モンスターメーカー二次創作小説サイト:Magical Card

15.人材の配置



 ガルーフは馴々しい腕を払いのける。すると相手の体ががら空きになる。そして喉に斬り込んでやる。言葉で警告したあとは見せしめを行う。

 サーベルを受け取った時に間合いは掴んでいた。相手は兜と胸当てと腰当てのみのいでたちで、オークの美意識と財をあわせて考えると中流の武者といえた。残りは無防備な肌で、のどの手前で剣を止められた彼は情けのない安堵と恐縮の息を長く吐くしかなかった。

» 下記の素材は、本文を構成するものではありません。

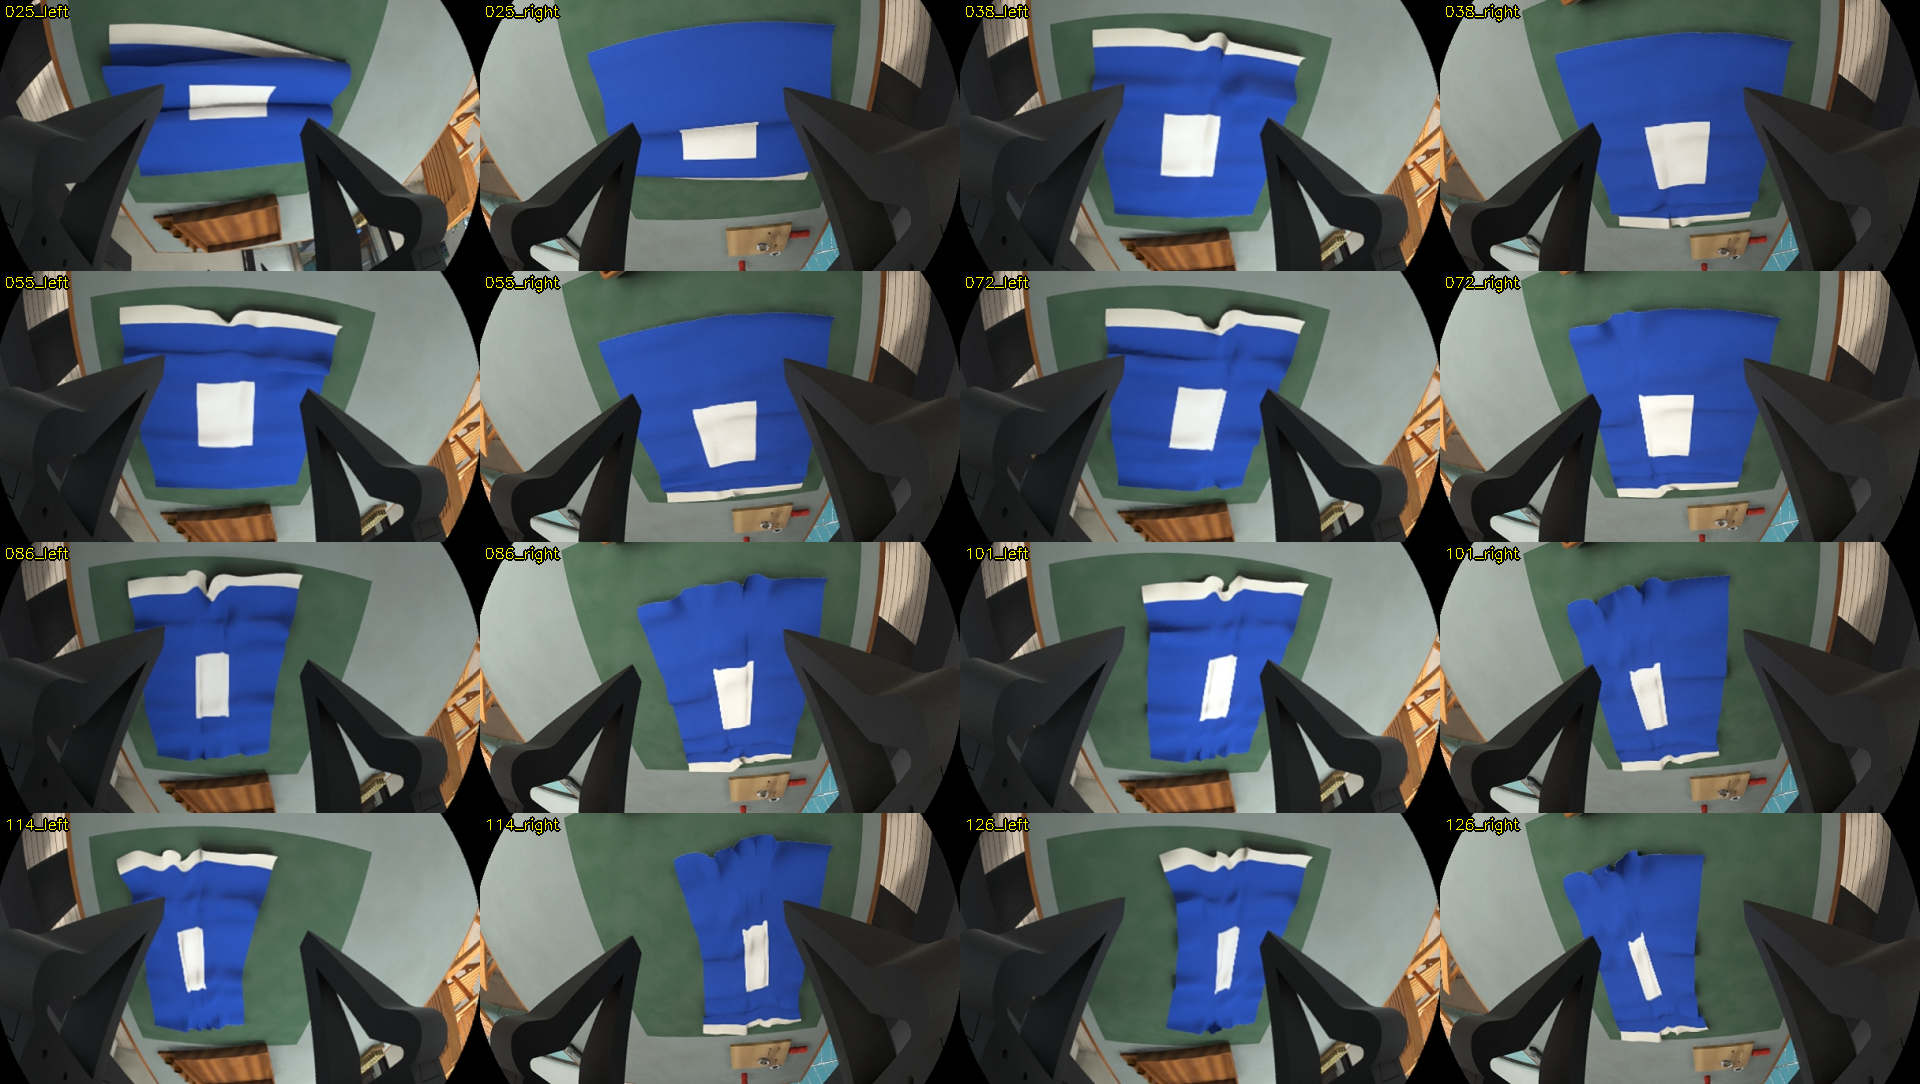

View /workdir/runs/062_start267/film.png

 息をつき終わると、「隊長のグロールです! 横取りではなく具申の気持ちで近付いた次第です!」と必死な声を張り上げた。遠巻きの観衆の中からも隊長、隊長という動揺の声は多く聞こえた。ガルーフは剣を収めたがもう一度抜き放って刀身を眺めてみた。

「あっし、実は斬れてますか。お互い血は付いてないと思いますが」グロールはのどを気遣ったあとの自分の手のひらと士官のサーベルをよく確かめた。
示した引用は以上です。